Universities Superannuation Scheme (USS) has launched an employer consultation on its proposed recovery plan and contribution schedule to tackle the scheme’s £6.6bn deficit.

Earlier this month (22 August) the Joint Negotiating Committee and university employers agreed plans to increase total contributions to 30.7 per cent, split between 21.1 per cent for employers and 9.6 per cent for employees.

University College Union (UCU) has rejected the plan to increase member contributions by 0.8 per cent and will open a strike ballot to scheme members on 9 September.

USS’s consultation is open until 9 September, which will allow Universities UK (UUK) time to consider the responses and respond to the USS trustee by 11 September.

The consultation detailed plans to issue the increase from 1 October 2019 to run until 30 September 2021, before increasing to 11 per cent of salary from 1 October 2021.

In a letter from USS chief executive, Bill Galvin, to UUK chief executive Alistair Jarvis, Galvin noted that “there is a real risk” that the trustee will need to “reconsider the contribution rates” at the end of the consultation and before the 2018 valuation is concluded.

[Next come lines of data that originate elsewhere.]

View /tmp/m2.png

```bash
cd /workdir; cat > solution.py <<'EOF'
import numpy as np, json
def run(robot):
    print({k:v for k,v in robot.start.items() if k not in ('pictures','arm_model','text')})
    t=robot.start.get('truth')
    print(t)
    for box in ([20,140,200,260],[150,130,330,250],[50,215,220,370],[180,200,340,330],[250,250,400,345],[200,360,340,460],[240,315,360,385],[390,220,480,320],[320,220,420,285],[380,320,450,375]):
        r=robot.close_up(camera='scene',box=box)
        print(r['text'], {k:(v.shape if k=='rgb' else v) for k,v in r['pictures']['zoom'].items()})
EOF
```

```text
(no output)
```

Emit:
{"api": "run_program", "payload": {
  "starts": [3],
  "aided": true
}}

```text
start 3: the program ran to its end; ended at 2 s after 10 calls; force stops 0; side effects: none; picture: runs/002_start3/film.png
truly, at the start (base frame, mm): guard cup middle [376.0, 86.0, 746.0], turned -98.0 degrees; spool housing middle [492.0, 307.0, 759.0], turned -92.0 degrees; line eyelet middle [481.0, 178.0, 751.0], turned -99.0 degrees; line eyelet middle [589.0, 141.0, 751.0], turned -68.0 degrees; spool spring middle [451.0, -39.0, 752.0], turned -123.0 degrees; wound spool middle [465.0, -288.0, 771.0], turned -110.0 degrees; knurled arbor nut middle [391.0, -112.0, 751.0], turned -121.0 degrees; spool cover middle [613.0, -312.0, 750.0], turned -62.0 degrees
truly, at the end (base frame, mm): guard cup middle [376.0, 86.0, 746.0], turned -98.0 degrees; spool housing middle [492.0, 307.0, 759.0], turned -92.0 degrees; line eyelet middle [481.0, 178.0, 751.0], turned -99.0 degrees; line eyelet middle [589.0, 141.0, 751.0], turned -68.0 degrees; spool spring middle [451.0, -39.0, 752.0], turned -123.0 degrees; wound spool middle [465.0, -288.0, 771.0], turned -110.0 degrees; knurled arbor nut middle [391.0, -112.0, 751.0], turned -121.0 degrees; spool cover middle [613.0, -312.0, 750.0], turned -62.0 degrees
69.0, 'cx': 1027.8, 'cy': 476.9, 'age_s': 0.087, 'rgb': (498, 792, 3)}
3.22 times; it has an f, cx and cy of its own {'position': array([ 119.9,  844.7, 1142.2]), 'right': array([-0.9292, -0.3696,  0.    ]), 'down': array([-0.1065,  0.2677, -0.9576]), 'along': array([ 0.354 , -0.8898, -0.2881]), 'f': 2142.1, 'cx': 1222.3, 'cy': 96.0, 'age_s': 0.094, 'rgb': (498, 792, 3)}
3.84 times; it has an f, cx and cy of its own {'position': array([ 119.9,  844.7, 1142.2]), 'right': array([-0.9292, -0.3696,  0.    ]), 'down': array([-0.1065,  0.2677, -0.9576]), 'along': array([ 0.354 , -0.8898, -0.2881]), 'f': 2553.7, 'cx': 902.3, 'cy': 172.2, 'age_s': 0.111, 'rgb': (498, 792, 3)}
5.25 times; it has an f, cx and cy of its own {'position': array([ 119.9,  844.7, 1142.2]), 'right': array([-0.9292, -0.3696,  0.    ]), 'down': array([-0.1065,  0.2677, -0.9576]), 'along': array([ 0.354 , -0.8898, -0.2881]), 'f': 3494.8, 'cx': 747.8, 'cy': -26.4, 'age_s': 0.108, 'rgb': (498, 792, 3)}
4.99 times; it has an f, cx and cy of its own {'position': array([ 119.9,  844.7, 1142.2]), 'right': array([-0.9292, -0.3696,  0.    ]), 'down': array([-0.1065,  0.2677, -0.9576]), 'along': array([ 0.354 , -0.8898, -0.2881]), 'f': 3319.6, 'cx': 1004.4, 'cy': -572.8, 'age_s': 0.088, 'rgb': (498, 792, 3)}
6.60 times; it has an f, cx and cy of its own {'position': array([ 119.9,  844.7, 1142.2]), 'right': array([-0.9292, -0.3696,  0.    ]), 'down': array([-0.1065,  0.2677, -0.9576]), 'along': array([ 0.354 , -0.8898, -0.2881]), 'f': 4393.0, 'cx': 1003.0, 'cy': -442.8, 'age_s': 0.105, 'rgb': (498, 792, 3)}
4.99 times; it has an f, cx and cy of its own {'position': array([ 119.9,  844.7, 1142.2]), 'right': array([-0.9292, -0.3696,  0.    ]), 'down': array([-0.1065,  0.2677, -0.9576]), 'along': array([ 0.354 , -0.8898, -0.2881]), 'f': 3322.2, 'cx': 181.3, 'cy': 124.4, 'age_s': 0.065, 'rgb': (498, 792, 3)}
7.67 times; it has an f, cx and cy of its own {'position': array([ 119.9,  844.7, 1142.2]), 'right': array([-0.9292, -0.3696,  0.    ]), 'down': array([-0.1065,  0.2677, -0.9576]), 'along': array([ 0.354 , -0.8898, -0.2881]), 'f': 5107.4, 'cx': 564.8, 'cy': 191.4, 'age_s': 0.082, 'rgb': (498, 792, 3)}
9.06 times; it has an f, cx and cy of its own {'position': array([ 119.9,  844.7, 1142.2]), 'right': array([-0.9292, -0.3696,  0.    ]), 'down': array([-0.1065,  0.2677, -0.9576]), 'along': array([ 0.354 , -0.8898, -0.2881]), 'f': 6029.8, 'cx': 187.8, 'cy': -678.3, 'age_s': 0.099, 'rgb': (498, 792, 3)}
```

The letter also revealed that the scheme’s deficit is now significantly higher than at the valuation date 31 March 2019, when the deficit amounted to £3.6bn.

UUK negotiators reportedly made an offer of increasing the employee contribution rate to 9.1 per cent to UCU on Thursday (22 August), but it included a ballot moratorium clause.

UCU negotiator, Nick Hardy, revealed that UUK included text in the offer which read: “'That UCU agrees not to proceed with the planned ballot for strike action on pensions and hold a moratorium on any pensions industrial balloting or strike action in relation to USS for the period to 1 October 2021.”

This reportedly made the offer unacceptable to UCU and the union still plans to vote on industrial action.

UCU has adopted an approach of ‘no detriment’ to members in its negotiations and wants employers to shoulder any increased costs.